New Delhi: A day after civil aviation minister Praful Patel allayed fears that the ministry was trying to impose ban on the entry of new airlines, the government has revised guidelines for private carriers in the country’s skies by setting minimum equity requirements and an enhanced fleet size for airline companies.
While the new rules will apply to existing carriers, the guidelines will make it more difficult for airlines planning to enter the booming aviation market.
Under the revised norms, airlines operating small aircraft, such as turboprops, should have a minimum equity capital of Rs20 crore and at least five planes by the end of first year of operations. Those operating larger planes, such as those jets made by Boeing or Airbus, should have an equity of at least Rs50 crore and have a five-plane fleet before the second year.

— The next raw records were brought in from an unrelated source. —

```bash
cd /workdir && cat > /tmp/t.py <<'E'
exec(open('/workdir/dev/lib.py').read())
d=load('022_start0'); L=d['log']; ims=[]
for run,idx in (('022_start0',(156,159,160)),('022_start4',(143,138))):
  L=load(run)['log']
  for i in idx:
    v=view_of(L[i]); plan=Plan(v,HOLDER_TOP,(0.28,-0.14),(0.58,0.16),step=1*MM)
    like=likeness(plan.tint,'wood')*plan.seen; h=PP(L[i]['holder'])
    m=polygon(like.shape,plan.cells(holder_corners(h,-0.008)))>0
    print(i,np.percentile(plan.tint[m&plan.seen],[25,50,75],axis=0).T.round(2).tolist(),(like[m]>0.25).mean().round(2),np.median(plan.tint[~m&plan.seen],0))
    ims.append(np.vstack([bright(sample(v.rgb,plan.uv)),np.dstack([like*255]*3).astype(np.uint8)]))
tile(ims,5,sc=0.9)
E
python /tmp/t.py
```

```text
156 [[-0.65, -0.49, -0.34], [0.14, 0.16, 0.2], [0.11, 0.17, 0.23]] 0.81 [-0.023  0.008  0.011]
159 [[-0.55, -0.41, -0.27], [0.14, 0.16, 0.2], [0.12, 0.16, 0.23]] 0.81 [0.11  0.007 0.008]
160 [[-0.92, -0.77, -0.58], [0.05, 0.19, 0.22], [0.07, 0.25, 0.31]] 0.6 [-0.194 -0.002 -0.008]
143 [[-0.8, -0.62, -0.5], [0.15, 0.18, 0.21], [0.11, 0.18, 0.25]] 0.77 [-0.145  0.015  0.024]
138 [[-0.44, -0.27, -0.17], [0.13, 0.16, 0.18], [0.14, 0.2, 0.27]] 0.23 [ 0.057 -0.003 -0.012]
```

Current rules do not mandate any financial requirement to start an airline in India, prescribing instead that a carrier should have at least three planes in its fleet by the time it is one year old.
There are currently nine commercial airlines in India, six of which are less than three years old. Another eight applications are awaiting permission from the government to start operations. With an increase in the number of carriers and planes in their fleets, passenger traffic crossed the 30-million passenger mark in fiscal 2006 and is projected to grow 20% in the year to end-March.
Indus Air, which was flying just one plane on the Delhi-Chandigarh-Mumbai route with just 50% occupancy suspended its operations last week, owing to what it called “lease cancellations”. Part of the Mohan Meakin Group, a liquor-making company, the airline was planning to lease two new regional jets to meet the stipulated three-aircraft deadline of the ministry.
“The financial strength of the airline for induction of new fleet can be ensured by the net worth of the airline,” the ministry said in a statement, adding that companies with equity more than Rs100 crore can operate fleets of any size.
New airlines in the queue said they were well prepared. “We were prepared for this and we had made an action plan to suit these new requirements. It will help curb the mushrooming of non-serious airlines,” said Koustav Dhar, president, MDLR Airlines, which plans to start operations with two leased British Aerospace regional jets by the second week of April.
Dhar said the airline will stick to regional hubs avoiding congested airports such as Mumbai and Delhi where issuing of new landing and parking slots has been frozen.
Civil aviation ministry has also withdrawn the concession presently available to scheduled airline operators to have only 10% of the paid up capital at the time of issuing of the initial no objection certificate to fly. Hinting at the likely changes, the aviation minister had told Parliament earlier this month that the pending applicants for scheduled domestic operators were being reviewed “from the stand point of financial viability and soundness of business plan”.
New norms are likely to come into effect as soon as the regulatory body Directorate General of Civil Aviation notifies them, a ministry spokeswoman said.
“The aviation sector’s sustainability has been drawing new players one after the other. Without such rules, a capital-intensive industry like aviation could end up in the1990s-like situation where the airlines went bankrupt. So as long as it keeps the fly-by-night operator at bay, it will be a useful rule,” an industry representative, who did not wish to be named, said.